Back when you were applying to undergraduate programs, you may have used college and university rankings to differentiate between “good” schools and less academically robust schools. As you ready yourself to apply to medical school, you may have noticed that med school programs are also ranked.
While some of the metrics used to determine med school rankings are similar to those used for undergraduate rankings — like the academic reputation of schools based on expert opinion — most med school graduates go on to residencies, meaning that the material outcomes of med schools are overwhelmingly similar. In light of this, delving deeper into how the rankings are determined and which components are most meaningful to you as a prospective med student can help you determine where to send your application or which school to attend.
If you are applying to med school, ask yourself these three questions when factoring medical school rankings into your admissions process:
— Which components of the med school rankings are most important for me?
— At what point in my med school application process should I think about rankings?
— Is there a downside to attending a med school with a lower ranking than another?
Which Components of the Med School Rankings Are Most Important for Me?
U.S. News & World Report shares its annual Best Medical Schools ranking criteria and methodology online. If you are thinking about using the rankings to inform any part of your application process or matriculation decision, be sure to review the components of the rankings before doing so.
Identify which components are most important to you. You might be most interested in total federal research funding, the percent of graduates practicing in primary care specialties or other parts of the ranking methodology.
Figuring out which parts are key for you before looking at the overall numerical rankings can help you more precisely define which med schools better fit your criteria. It can also help you avoid the error of defining a school’s worth solely by the overall rank number next to its name.
Keep in mind that U.S. News publishes two distinct rankings for the Best Medical Schools for Research and Best Medical Schools for Primary Care, based on various types of survey data. In addition, there are specialty rankings for fields like internal medicine, pediatrics and surgery, among others, which are based solely on ratings by medical school deans and senior faculty. And brand new this year, there are separate rankings that evaluate student diversity and graduate outcomes.
At What Point in My Med School Application Process Should I Think About Rankings?
The two points in time when looking at medical school rankings could be most helpful are when you are deciding which schools to apply to and when you are making your final decision on where to attend.
When deciding where to send your application, rankings may be helpful in selecting programs that best align with what you want. For example, if you are applying to M.D.-Ph.D. programs or if you want a wealth of research opportunities and funding, it makes sense to check out the research rankings for schools as well as the amount of total federal research funding they receive and the average amount of that funding per faculty member.
Conversely, if you are most interested in a primary care specialty, it makes sense to review the primary care rankings as you assemble your list of prospective schools.
Rankings can also be helpful as supplemental information when making a final decision on where you will attend med school. Again taking into account what you want in a program, you can use rankings to evaluate whether one program to which you have been accepted is stronger in a certain area than another.

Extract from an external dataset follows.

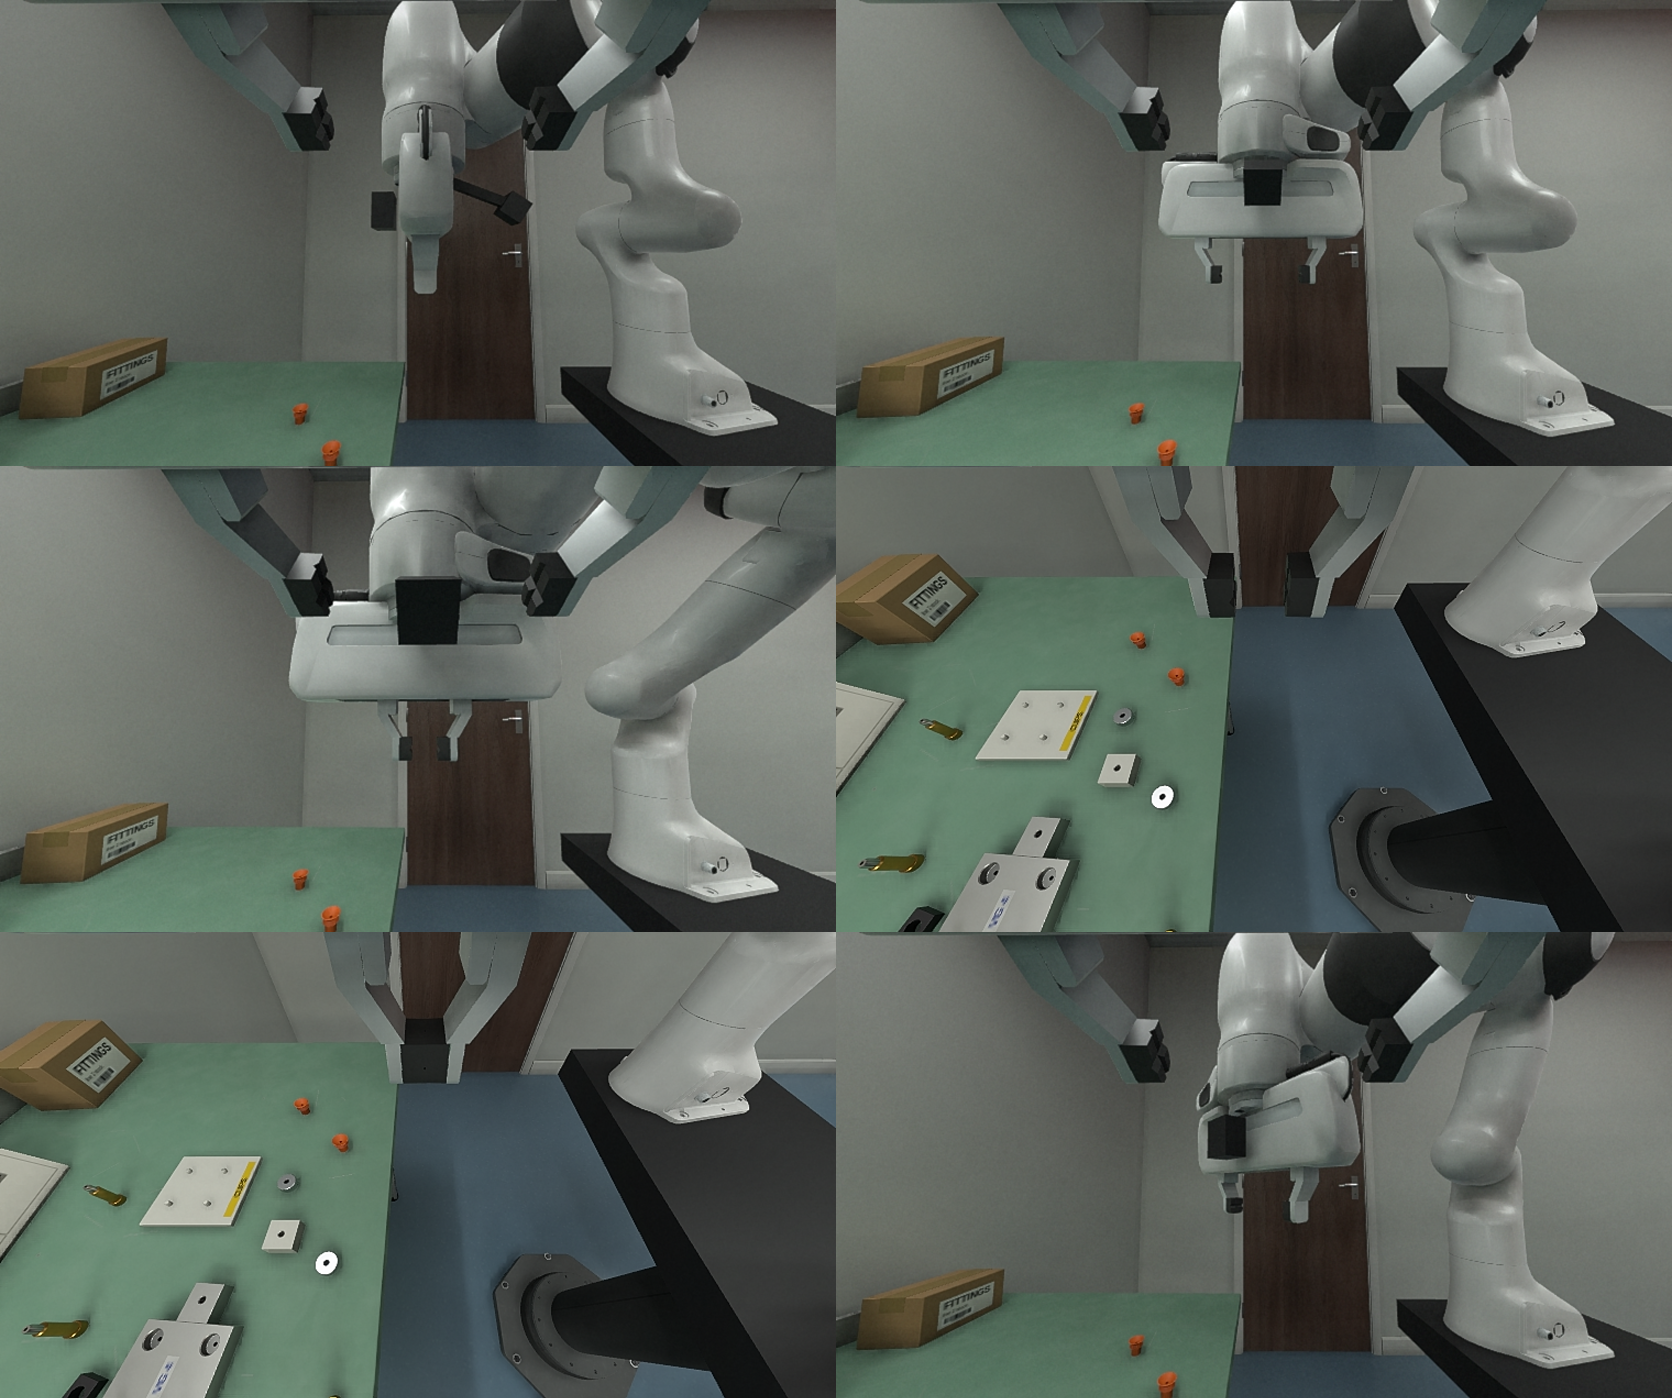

This kind of evaluation requires delving more deeply into the criteria that go into determining a ranking. You may start with a school’s overall rank as a guide, but be sure to click through the information for the school itself to see which components of the program best suit your needs.
Is There a Downside to Attending a Med School With a Lower Ranking Than Another?
The short answer to this question is, “Not really.” U.S. News ranks only medical schools with accreditation from the Liaison Committee on Medical Education, known as the LCME, and the schools of osteopathic medicine accredited by the American Osteopathic Association — meaning that every ranked program has met the institutional and academic requirements for a program in medical education.
Every ranked program can help you on your path to becoming a doctor. While it is true that attending a highly ranked research institution increases your chances of matching into a residency in a selective field like dermatology or orthopedic surgery, it would be false to say that strong students from schools with lower rankings cannot match into these specialties.
If you are deciding between a higher-ranked school that may not fit you well and a lower-ranked school that fits you like a glove, you should consider going to the lower-ranked school. A strong student will be a strong student no matter where he or she goes, and four years is a long time to be in a place or program that does not feel right.